I got an email today with the title "My first name last name - Invitation for an Interview". The body of the email mentioned that he would like to invite me for an interview (today or tomorrow), if I'm still interested, if yes, then to come to the address mentioned below and to ask for him or another lady. I was also told I can call him directly at the number below. He mentioned that he will be at the office 8:30am - 6pm. The email ends with his signature which includes the office location, his number and a couple other numbers (client care number, customer feedback number etc.).

I should've posted this earlier but I replied saying "thanks for the quick reply, I applied to multiple jobs through my universities career website and they took down the job postings recently. Is it possible if you can send me the job description for the job we are talking about? It will be greatly appreciated. Thanks."

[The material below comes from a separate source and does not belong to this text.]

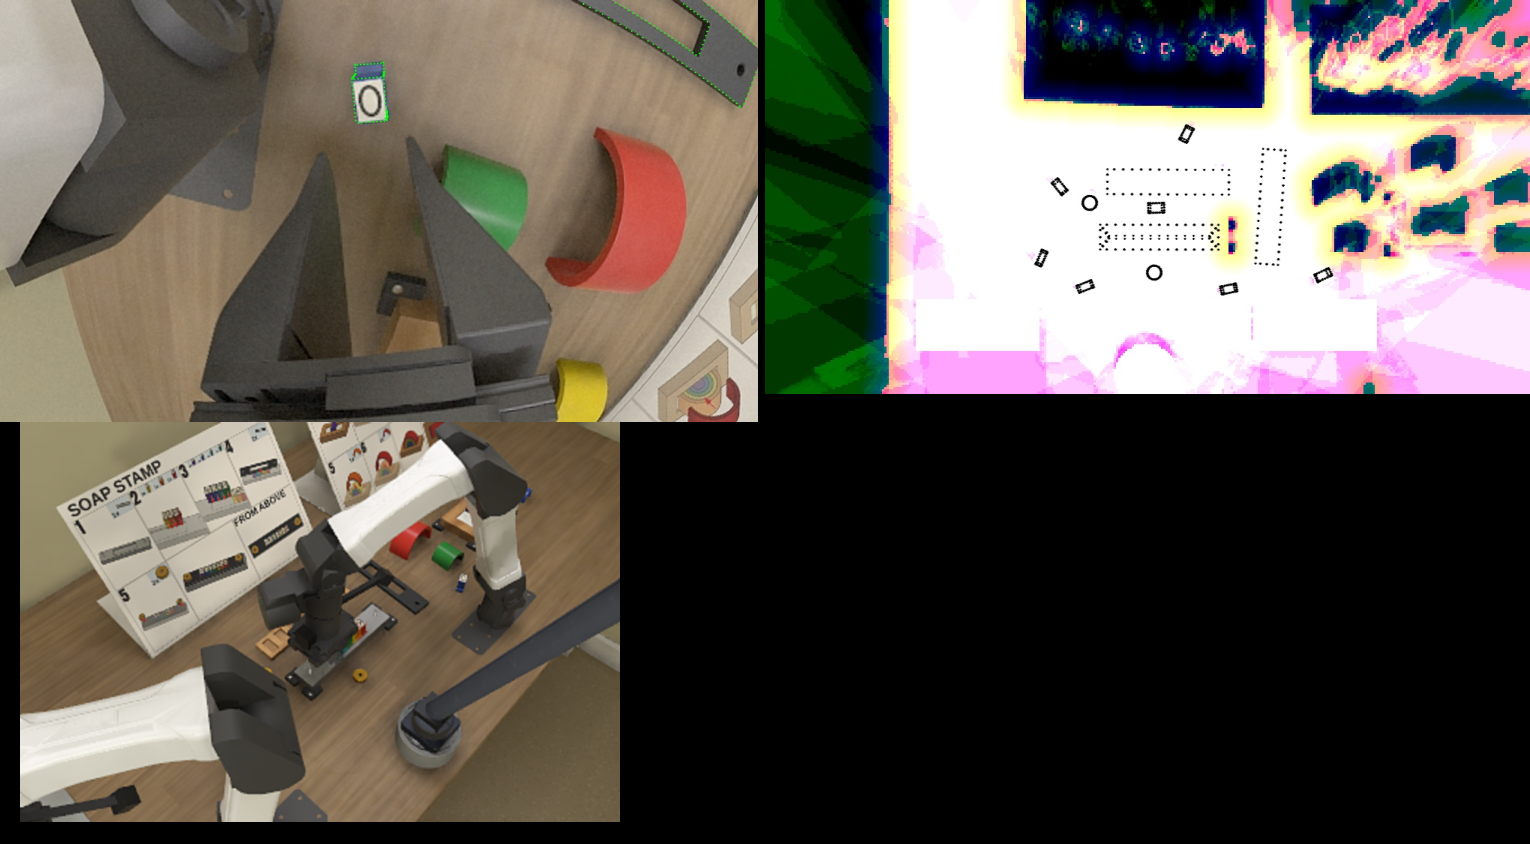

My friend said this is making me look bad (as if I applied to random jobs without reading them).

  1. What should I have done in this position?

  2. What should I do now? I got the email 2pm, responded 2:50pm, and no response yet (5pm). I read his email again and I'm starting to think he isn't expecting an email response, let alone one which asks him to look up the job posting again (he only mentioned to come to the location below if I'm interested and to ask for him, or to call him directly).

I failed to save the information which has been taken off of the university career network website and have no way of determining what this job posting is. I saved the first 50 I applied to but I then saw a "my applications" section in the website which had all the job postings I applied to, so I thought they would be there after the deadline. Turns out they aren't. My mistake for sure, and I doubt the hiring manager knows the website 'either. Also, the company is the university (all jobs are for the university), just the department, professors, job postings are all different.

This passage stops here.